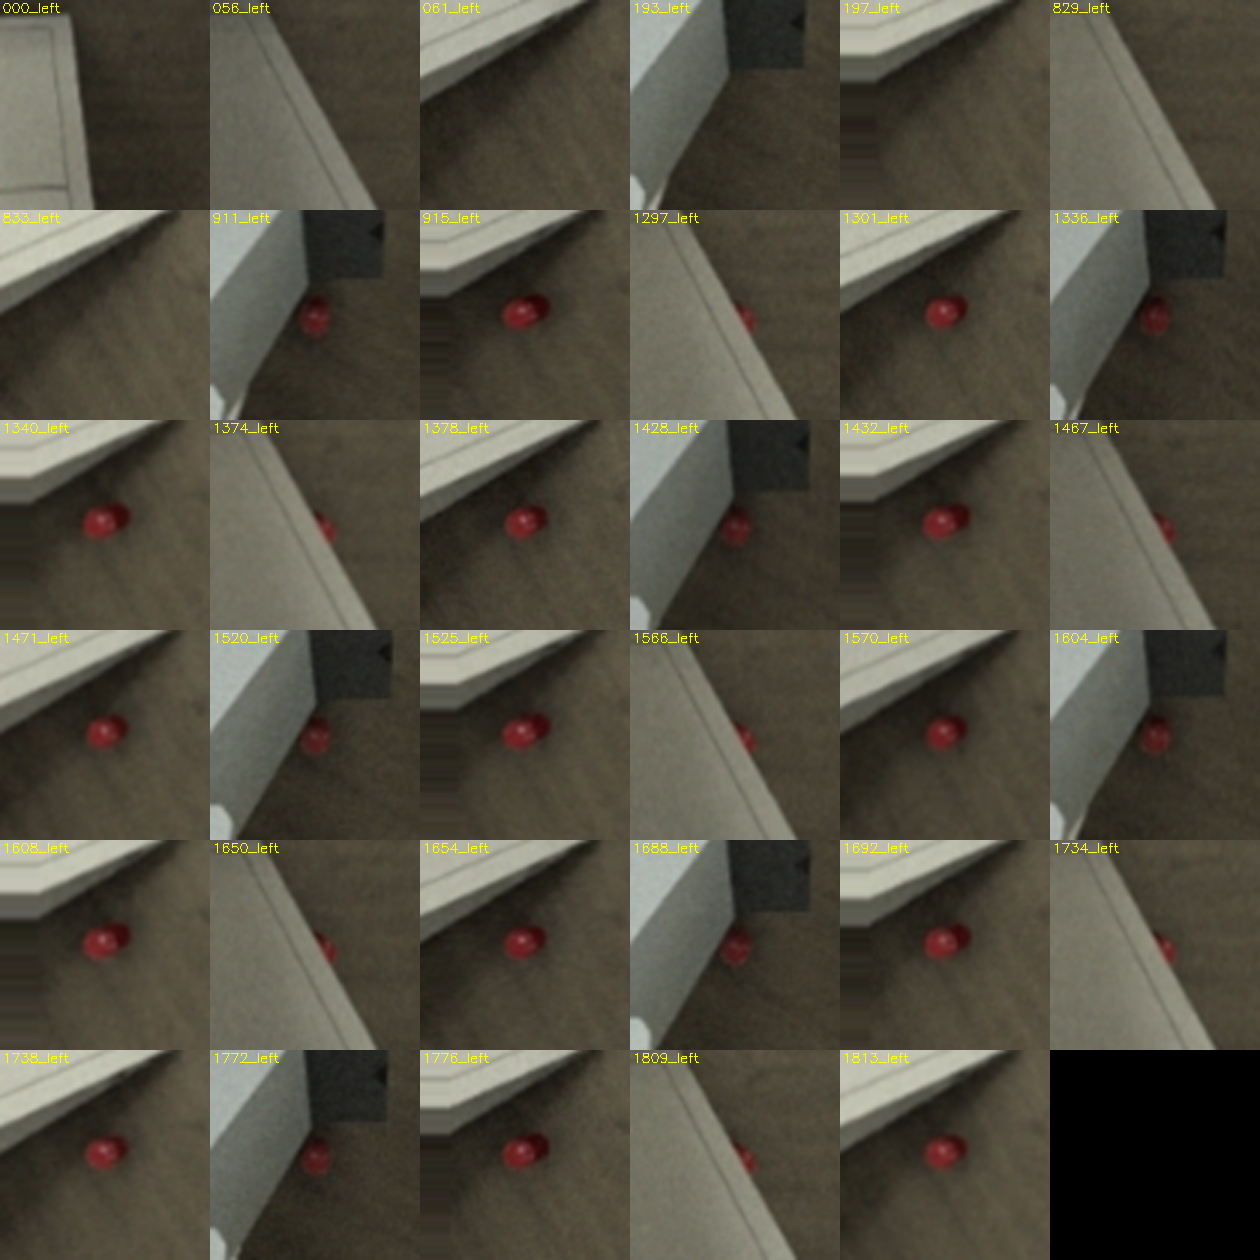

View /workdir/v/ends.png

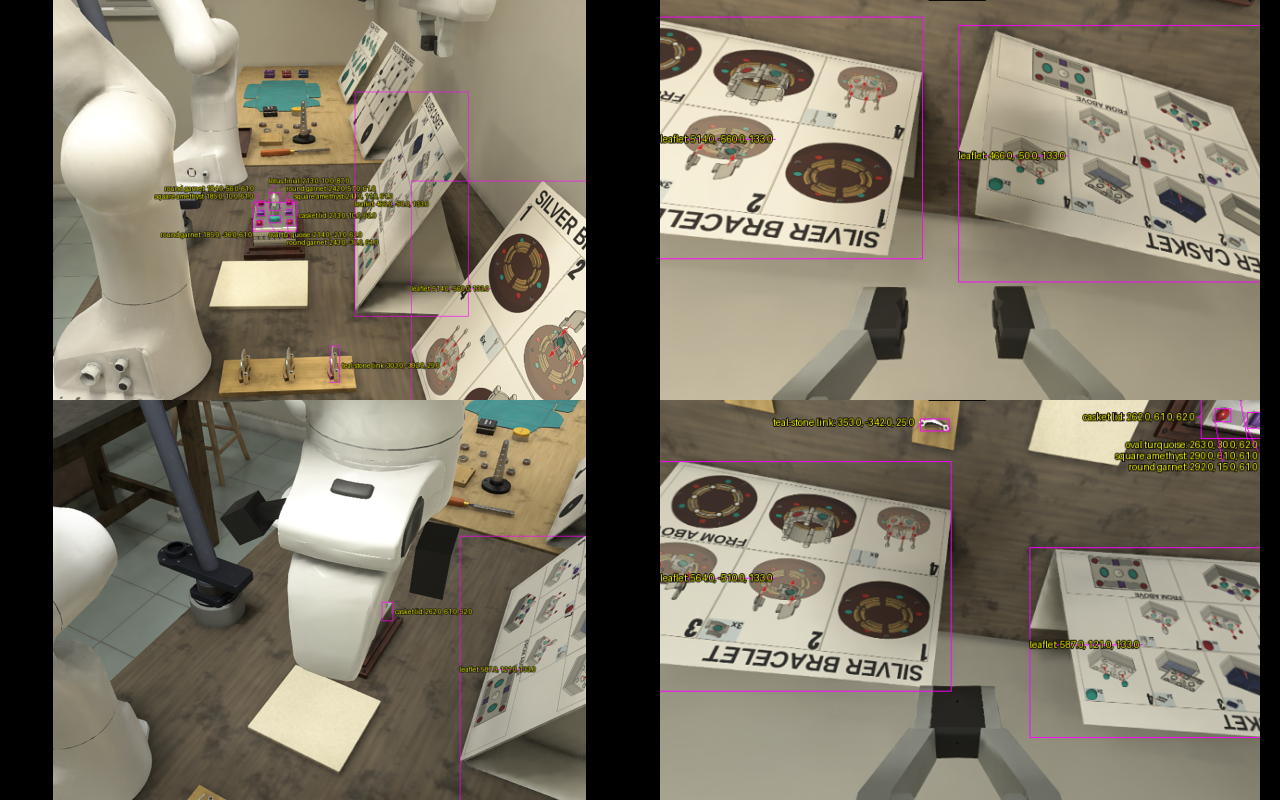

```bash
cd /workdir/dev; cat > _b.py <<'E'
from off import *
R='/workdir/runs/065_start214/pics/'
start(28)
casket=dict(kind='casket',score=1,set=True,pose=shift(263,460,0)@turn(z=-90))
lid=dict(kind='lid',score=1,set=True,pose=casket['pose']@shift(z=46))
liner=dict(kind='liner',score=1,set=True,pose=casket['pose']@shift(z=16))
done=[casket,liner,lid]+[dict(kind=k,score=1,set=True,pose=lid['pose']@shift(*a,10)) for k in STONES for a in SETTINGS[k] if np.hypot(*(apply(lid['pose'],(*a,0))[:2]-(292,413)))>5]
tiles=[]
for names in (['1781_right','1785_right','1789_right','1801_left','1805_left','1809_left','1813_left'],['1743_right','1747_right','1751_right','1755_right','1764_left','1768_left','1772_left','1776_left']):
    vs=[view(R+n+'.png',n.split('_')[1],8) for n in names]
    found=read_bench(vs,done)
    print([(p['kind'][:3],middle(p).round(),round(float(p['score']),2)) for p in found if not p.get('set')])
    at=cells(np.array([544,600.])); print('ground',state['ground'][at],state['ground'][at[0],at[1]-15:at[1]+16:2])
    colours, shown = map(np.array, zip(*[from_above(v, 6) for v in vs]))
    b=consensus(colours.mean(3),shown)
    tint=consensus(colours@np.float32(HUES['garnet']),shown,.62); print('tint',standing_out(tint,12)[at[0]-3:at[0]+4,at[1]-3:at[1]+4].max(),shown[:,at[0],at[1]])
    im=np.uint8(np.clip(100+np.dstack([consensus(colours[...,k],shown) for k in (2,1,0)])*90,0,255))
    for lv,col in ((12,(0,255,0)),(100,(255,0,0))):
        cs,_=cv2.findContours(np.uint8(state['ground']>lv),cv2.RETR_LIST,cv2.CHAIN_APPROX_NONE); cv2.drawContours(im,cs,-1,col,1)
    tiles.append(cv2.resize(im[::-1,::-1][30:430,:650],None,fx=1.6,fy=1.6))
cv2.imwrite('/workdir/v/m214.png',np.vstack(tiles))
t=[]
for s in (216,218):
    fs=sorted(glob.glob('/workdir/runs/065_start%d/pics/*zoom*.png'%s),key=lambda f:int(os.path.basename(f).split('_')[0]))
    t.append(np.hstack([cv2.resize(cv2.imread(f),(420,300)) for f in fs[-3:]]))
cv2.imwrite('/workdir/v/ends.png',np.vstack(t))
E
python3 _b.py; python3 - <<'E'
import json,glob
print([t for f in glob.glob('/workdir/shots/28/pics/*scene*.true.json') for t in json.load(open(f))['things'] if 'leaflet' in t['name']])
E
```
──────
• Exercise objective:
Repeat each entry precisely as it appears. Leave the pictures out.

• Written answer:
View /workdir/v/ends.png


```bash
cd /workdir/dev; cat > _b.py <<'E'
from off import *
R='/workdir/runs/065_start214/pics/'
start(28)
casket=dict(kind='casket',score=1,set=True,pose=shift(263,460,0)@turn(z=-90))
lid=dict(kind='lid',score=1,set=True,pose=casket['pose']@shift(z=46))
liner=dict(kind='liner',score=1,set=True,pose=casket['pose']@shift(z=16))
done=[casket,liner,lid]+[dict(kind=k,score=1,set=True,pose=lid['pose']@shift(*a,10)) for k in STONES for a in SETTINGS[k] if np.hypot(*(apply(lid['pose'],(*a,0))[:2]-(292,413)))>5]
tiles=[]
for names in (['1781_right','1785_right','1789_right','1801_left','1805_left','1809_left','1813_left'],['1743_right','1747_right','1751_right','1755_right','1764_left','1768_left','1772_left','1776_left']):
    vs=[view(R+n+'.png',n.split('_')[1],8) for n in names]
    found=read_bench(vs,done)
    print([(p['kind'][:3],middle(p).round(),round(float(p['score']),2)) for p in found if not p.get('set')])
    at=cells(np.array([544,600.])); print('ground',state['ground'][at],state['ground'][at[0],at[1]-15:at[1]+16:2])
    colours, shown = map(np.array, zip(*[from_above(v, 6) for v in vs]))
    b=consensus(colours.mean(3),shown)
    tint=consensus(colours@np.float32(HUES['garnet']),shown,.62); print('tint',standing_out(tint,12)[at[0]-3:at[0]+4,at[1]-3:at[1]+4].max(),shown[:,at[0],at[1]])
    im=np.uint8(np.clip(100+np.dstack([consensus(colours[...,k],shown) for k in (2,1,0)])*90,0,255))
    for lv,col in ((12,(0,255,0)),(100,(255,0,0))):
        cs,_=cv2.findContours(np.uint8(state['ground']>lv),cv2.RETR_LIST,cv2.CHAIN_APPROX_NONE); cv2.drawContours(im,cs,-1,col,1)
    tiles.append(cv2.resize(im[::-1,::-1][30:430,:650],None,fx=1.6,fy=1.6))
cv2.imwrite('/workdir/v/m214.png',np.vstack(tiles))
t=[]
for s in (216,218):
    fs=sorted(glob.glob('/workdir/runs/065_start%d/pics/*zoom*.png'%s),key=lambda f:int(os.path.basename(f).split('_')[0]))
    t.append(np.hstack([cv2.resize(cv2.imread(f),(420,300)) for f in fs[-3:]]))
cv2.imwrite('/workdir/v/ends.png',np.vstack(t))
E
python3 _b.py; python3 - <<'E'
import json,glob
print([t for f in glob.glob('/workdir/shots/28/pics/*scene*.true.json') for t in json.load(open(f))['things'] if 'leaflet' in t['name']])
E
```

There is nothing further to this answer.